The recommended cyclosporine therapeutic ranges when administered with Zortress are 100 to 200 ng/mL through Month 1 posttransplant, 75 to 150 ng/mL at Months 2 and 3 posttransplant, 50 to 100 ng/mL at Month 4 posttransplant, and 25 to 50 ng/mL from Month 6 through Month 12 posttransplant. The median trough concentrations observed in the clinical trial ranged between 161 to 185 ng/mL through Month 1 posttransplant and between 111 to 140 ng/mL at Months 2 and 3 posttransplant. The median trough concentration was 99 ng/mL at Month 4 posttransplant and ranged between 46 to 75 ng/mL from Months 6 through Month 12 posttransplant [ s ee Clinical Pharmacology (12. 8 ) , Clinical Studies (14.1)] .
Cyclosporine, USP Modified is to be administered as oral capsules twice daily unless cyclosporine oral solution or intravenous administration of cyclosporine cannot be avoided. Cyclosporine, USP Modified should be initiated as soon as possible, and no later than 48 hours after reperfusion of the graft and dose adjusted to target concentrations from Day 5 onwards.
If impairment of renal function is progressive, the treatment regimen should be adjusted. In renal transplant patients, the cyclosporine dose should be based on cyclosporine whole blood trough concentrations [ s ee Clinical Pharmacology (12 . 8 )] .

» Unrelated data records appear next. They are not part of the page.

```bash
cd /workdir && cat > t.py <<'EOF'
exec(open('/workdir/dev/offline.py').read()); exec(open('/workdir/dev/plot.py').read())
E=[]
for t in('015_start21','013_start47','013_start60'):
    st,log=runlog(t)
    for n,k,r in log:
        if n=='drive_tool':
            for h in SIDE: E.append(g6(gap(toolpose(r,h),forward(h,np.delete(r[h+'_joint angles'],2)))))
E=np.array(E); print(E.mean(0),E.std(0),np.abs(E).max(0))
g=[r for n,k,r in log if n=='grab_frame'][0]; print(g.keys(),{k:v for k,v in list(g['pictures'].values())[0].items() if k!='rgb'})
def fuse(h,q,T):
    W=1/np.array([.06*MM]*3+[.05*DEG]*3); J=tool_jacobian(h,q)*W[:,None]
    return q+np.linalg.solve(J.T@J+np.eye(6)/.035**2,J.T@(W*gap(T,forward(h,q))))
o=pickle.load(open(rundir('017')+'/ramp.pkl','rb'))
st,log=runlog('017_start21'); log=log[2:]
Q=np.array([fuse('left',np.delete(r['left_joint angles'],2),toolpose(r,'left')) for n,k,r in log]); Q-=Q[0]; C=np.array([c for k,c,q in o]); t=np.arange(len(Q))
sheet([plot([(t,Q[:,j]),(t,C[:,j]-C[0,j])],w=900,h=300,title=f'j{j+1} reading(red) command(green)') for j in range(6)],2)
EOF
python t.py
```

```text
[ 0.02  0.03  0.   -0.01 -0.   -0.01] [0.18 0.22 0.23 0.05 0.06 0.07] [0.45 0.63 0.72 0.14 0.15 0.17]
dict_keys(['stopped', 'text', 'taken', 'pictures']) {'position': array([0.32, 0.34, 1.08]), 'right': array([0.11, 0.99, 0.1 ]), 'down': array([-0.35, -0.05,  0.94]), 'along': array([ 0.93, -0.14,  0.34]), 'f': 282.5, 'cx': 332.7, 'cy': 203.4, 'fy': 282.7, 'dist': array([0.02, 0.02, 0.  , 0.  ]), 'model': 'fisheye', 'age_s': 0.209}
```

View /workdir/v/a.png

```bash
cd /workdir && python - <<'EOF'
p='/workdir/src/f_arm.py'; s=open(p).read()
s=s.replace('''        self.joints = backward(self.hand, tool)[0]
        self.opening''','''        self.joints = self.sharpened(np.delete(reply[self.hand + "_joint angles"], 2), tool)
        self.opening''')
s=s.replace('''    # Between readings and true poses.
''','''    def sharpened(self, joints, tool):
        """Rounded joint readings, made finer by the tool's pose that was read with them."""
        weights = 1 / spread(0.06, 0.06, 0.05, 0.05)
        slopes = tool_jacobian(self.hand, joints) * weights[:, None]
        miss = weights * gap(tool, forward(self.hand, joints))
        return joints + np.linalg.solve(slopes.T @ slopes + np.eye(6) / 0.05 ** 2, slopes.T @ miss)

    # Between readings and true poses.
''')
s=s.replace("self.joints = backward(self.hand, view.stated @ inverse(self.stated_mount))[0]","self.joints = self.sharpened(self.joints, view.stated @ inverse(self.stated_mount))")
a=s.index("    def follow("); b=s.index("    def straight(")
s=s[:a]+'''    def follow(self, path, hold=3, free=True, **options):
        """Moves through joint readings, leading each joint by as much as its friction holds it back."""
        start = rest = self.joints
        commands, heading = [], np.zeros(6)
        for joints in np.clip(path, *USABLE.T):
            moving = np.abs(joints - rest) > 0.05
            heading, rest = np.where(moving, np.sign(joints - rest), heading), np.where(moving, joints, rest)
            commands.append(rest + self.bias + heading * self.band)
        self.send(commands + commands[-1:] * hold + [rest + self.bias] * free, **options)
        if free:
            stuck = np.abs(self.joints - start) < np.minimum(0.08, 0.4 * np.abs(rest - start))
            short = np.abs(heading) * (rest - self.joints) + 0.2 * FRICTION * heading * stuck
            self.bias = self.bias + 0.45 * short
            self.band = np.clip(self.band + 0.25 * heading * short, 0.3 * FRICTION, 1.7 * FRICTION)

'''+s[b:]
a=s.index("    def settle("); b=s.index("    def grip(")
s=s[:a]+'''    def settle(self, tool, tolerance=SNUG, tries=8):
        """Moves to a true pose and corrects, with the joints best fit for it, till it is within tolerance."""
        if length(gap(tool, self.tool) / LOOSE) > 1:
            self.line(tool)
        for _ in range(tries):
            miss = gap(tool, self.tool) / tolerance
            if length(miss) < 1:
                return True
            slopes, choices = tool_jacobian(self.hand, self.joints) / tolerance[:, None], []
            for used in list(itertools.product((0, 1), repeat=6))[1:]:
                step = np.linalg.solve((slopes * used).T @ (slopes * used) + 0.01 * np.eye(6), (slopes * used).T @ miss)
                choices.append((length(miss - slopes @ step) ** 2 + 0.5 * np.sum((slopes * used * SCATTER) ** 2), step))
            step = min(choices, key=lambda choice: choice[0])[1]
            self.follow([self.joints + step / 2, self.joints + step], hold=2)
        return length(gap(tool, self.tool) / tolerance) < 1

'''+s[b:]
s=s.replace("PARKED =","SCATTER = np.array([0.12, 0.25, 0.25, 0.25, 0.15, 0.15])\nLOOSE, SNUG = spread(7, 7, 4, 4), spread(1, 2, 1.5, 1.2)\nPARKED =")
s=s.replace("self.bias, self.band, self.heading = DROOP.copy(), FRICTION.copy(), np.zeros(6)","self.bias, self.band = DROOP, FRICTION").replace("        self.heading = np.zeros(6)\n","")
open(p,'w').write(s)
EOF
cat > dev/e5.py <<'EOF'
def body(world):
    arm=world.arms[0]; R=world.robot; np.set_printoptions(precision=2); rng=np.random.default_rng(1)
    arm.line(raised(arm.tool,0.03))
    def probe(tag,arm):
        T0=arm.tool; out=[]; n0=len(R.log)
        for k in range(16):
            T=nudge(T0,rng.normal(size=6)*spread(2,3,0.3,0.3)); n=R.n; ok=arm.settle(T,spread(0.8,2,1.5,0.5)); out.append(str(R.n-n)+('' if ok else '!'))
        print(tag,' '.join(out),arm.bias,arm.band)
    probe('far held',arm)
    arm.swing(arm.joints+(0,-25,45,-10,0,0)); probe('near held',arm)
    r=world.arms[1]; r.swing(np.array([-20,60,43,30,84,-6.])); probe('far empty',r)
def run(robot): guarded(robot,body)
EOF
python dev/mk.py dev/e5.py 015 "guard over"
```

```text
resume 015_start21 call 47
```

In renal transplantation, there are limited data regarding dosing Zortress with reduced cyclosporine trough concentrations of 25 to 50 ng/mL after 12 months. Zortress has not been evaluated in clinical trials with other formulations of cyclosporine. Prior to dose reduction of cyclosporine, it should be ascertained that steady state everolimus whole blood trough concentration is at least 3 ng/mL. There is an interaction of cyclosporine on everolimus, and consequently, everolimus concentrations may decrease if cyclosporine exposure is reduced [see Drug Interactions (7.2)].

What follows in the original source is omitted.